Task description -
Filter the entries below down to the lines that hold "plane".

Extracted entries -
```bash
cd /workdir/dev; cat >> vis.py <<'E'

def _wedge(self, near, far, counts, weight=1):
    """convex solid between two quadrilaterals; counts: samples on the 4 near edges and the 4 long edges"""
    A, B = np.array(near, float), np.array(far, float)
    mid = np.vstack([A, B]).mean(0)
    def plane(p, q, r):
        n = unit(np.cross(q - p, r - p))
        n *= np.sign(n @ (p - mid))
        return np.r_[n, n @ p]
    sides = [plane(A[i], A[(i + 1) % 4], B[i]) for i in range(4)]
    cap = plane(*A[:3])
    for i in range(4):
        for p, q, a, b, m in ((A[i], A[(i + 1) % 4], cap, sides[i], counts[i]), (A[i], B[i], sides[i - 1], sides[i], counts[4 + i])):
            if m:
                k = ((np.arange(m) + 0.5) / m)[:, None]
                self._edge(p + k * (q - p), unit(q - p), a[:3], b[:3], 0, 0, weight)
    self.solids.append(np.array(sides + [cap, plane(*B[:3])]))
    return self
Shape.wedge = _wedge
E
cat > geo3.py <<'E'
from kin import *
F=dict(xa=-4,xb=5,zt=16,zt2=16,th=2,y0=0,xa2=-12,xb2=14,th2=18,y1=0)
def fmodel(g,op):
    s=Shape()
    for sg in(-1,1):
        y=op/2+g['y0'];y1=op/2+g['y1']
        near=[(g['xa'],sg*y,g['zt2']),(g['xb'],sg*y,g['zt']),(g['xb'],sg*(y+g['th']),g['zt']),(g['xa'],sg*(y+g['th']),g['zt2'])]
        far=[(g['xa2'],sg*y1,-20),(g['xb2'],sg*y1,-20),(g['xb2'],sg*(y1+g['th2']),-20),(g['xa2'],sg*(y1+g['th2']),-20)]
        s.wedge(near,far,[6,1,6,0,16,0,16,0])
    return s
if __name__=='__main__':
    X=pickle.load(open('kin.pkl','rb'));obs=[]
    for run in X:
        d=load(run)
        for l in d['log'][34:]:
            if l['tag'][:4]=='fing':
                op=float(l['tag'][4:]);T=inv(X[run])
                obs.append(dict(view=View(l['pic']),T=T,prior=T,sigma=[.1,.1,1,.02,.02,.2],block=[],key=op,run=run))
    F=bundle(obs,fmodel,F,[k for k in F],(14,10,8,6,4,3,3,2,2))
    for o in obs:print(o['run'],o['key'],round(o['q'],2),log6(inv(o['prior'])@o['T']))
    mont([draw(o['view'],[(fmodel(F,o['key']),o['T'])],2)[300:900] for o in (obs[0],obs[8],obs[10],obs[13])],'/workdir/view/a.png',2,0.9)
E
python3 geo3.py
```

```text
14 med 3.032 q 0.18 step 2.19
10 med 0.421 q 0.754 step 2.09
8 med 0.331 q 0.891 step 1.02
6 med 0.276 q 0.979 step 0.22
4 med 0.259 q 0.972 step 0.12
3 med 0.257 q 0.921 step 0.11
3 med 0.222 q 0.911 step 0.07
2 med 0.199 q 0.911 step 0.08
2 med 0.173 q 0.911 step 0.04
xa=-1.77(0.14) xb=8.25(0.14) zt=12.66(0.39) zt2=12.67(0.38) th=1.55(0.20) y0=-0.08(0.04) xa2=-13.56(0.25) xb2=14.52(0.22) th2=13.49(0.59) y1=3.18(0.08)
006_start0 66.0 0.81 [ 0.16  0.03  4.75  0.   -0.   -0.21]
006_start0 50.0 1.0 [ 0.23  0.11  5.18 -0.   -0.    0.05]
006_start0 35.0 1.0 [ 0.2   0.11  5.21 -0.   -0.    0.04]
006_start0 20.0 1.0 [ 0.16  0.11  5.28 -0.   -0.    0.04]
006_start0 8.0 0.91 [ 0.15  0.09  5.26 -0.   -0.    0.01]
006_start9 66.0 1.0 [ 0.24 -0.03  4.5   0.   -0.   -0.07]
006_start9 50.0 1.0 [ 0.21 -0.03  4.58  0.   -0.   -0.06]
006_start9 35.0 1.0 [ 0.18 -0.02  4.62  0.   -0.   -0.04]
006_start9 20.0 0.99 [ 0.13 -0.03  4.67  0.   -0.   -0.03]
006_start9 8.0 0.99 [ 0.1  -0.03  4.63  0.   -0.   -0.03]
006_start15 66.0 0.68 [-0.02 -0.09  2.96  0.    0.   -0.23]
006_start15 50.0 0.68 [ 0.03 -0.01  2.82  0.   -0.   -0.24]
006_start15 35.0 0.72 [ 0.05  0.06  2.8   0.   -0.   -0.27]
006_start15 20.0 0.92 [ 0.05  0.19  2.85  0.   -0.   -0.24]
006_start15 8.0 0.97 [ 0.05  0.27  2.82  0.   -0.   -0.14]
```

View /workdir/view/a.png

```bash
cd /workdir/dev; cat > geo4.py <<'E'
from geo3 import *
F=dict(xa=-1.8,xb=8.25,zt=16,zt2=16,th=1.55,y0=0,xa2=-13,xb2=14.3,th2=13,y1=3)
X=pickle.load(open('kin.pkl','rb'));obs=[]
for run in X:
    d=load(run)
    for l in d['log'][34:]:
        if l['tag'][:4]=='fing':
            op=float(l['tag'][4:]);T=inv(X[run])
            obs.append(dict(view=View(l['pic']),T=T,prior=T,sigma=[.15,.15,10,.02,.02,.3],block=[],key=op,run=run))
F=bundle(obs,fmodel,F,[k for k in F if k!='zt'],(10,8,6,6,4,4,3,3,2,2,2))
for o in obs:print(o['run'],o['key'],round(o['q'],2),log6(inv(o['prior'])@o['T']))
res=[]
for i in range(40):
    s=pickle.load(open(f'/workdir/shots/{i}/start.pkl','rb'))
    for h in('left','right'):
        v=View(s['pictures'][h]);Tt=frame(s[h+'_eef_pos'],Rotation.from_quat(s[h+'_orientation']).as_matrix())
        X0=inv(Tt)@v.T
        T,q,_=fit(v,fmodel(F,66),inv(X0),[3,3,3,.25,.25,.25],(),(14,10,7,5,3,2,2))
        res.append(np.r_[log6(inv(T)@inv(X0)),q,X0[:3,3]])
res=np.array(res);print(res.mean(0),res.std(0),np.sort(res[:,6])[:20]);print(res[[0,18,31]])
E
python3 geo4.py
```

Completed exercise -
    def plane(p, q, r):
    sides = [plane(A[i], A[(i + 1) % 4], B[i]) for i in range(4)]
    cap = plane(*A[:3])
    self.solids.append(np.array(sides + [cap, plane(*B[:3])]))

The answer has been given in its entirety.